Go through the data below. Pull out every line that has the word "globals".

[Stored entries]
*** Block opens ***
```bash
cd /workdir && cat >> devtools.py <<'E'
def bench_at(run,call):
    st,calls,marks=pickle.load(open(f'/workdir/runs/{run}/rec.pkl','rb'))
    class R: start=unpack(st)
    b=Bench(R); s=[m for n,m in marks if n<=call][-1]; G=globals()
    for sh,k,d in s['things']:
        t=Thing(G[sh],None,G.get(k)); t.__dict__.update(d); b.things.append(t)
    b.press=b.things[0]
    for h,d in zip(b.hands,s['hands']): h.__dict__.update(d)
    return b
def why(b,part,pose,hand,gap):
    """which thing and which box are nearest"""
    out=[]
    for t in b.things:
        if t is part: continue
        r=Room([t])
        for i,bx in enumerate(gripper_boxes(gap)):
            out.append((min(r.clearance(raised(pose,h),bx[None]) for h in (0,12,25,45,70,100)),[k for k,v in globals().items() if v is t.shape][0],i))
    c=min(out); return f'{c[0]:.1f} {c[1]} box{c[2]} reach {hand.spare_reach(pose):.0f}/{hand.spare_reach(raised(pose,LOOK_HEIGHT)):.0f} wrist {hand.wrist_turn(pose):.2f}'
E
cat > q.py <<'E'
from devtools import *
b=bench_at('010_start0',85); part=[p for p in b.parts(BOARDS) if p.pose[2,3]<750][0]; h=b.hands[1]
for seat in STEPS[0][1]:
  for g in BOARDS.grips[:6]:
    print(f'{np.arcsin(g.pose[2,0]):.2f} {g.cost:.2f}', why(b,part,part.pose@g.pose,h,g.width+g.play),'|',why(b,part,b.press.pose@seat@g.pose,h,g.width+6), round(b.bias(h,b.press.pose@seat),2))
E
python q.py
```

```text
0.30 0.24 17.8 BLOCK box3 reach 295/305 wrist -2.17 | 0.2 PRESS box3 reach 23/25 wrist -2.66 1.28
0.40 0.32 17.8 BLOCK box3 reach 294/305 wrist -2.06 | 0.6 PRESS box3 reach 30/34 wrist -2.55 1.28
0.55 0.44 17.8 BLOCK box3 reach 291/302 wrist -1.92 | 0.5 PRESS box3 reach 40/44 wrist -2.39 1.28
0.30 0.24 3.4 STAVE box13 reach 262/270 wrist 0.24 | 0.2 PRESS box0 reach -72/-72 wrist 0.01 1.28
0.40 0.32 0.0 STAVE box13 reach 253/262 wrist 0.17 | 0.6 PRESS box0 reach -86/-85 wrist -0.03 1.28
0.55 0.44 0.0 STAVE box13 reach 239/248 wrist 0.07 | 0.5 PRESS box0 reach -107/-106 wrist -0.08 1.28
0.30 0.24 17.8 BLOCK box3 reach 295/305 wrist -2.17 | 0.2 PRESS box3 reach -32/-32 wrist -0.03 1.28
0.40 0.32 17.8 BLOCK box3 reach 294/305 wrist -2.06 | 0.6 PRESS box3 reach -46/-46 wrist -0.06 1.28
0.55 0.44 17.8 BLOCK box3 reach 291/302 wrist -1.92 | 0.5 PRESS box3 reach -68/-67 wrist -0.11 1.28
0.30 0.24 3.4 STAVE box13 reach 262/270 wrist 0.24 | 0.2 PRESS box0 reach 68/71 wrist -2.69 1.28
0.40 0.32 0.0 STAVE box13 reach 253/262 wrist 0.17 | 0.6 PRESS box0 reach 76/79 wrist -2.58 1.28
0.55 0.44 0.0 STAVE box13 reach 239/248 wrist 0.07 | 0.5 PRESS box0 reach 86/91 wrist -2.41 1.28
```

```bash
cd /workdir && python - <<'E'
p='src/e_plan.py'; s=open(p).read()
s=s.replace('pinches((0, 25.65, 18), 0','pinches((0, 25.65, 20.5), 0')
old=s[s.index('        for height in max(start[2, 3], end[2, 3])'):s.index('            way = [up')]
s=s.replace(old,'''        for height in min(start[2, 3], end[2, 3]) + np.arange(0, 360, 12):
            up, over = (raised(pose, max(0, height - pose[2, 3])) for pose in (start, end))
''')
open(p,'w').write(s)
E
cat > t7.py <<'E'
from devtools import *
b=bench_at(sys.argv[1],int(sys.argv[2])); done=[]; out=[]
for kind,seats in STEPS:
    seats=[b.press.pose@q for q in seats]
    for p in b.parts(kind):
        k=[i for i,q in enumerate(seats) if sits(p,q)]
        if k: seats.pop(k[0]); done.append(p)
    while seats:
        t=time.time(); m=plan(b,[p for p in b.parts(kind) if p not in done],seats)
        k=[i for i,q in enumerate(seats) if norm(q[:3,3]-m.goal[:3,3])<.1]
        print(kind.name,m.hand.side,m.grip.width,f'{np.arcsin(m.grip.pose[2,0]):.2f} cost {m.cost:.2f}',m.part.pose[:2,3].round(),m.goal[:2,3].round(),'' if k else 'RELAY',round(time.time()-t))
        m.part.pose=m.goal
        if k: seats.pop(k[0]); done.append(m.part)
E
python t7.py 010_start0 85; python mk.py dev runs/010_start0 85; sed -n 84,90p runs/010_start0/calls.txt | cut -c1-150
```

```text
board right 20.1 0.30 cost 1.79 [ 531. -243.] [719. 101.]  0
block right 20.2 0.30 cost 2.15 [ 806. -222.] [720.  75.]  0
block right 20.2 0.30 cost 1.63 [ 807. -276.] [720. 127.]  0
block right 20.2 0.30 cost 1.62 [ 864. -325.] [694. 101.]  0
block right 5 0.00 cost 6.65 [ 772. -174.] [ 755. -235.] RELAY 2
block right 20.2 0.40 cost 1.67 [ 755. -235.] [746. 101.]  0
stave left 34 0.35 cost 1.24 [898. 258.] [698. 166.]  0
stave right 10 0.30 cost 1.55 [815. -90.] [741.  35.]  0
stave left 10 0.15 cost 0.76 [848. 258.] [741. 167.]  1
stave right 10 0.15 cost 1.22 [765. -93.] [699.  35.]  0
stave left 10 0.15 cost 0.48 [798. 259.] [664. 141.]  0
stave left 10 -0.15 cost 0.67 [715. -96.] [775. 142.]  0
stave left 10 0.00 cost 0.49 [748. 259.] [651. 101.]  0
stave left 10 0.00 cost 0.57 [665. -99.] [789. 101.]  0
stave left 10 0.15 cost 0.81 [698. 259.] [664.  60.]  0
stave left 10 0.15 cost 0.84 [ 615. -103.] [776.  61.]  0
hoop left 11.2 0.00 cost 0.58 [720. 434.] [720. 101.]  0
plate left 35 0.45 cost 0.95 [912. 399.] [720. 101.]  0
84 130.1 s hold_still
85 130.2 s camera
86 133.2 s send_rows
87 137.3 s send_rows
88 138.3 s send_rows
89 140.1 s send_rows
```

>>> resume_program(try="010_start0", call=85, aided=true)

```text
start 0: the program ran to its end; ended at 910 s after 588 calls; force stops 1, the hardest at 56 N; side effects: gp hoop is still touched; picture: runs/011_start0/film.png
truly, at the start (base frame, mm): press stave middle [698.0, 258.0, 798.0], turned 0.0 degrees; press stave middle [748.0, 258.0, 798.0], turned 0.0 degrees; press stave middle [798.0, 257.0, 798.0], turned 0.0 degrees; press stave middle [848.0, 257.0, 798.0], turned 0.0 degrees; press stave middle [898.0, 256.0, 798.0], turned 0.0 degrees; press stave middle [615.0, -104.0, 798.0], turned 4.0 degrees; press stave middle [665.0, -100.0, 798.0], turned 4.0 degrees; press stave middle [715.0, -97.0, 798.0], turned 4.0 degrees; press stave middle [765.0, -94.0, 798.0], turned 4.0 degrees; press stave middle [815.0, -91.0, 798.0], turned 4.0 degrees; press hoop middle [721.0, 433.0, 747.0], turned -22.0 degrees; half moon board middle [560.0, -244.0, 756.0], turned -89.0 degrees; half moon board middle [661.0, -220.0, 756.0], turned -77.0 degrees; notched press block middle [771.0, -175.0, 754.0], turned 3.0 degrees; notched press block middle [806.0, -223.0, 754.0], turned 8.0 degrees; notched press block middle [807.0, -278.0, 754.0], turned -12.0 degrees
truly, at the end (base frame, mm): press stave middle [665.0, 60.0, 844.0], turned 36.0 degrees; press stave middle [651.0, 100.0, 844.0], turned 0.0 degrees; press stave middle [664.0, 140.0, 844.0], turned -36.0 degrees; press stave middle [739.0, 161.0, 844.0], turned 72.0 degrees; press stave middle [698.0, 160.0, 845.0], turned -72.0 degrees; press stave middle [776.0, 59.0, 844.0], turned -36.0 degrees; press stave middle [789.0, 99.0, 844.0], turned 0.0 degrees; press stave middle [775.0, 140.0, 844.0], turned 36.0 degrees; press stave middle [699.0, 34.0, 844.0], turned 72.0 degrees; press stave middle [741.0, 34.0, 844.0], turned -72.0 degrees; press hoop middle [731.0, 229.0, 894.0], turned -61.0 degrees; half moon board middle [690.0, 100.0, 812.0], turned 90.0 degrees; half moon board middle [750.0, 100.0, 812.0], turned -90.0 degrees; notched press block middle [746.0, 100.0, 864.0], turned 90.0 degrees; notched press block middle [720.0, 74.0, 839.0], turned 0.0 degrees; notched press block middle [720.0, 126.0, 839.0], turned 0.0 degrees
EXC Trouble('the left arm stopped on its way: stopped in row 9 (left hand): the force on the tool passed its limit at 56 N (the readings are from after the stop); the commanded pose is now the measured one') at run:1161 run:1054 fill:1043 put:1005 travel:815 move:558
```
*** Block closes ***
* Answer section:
    b=Bench(R); s=[m for n,m in marks if n<=call][-1]; G=globals()
            out.append((min(r.clearance(raised(pose,h),bx[None]) for h in (0,12,25,45,70,100)),[k for k,v in globals().items() if v is t.shape][0],i))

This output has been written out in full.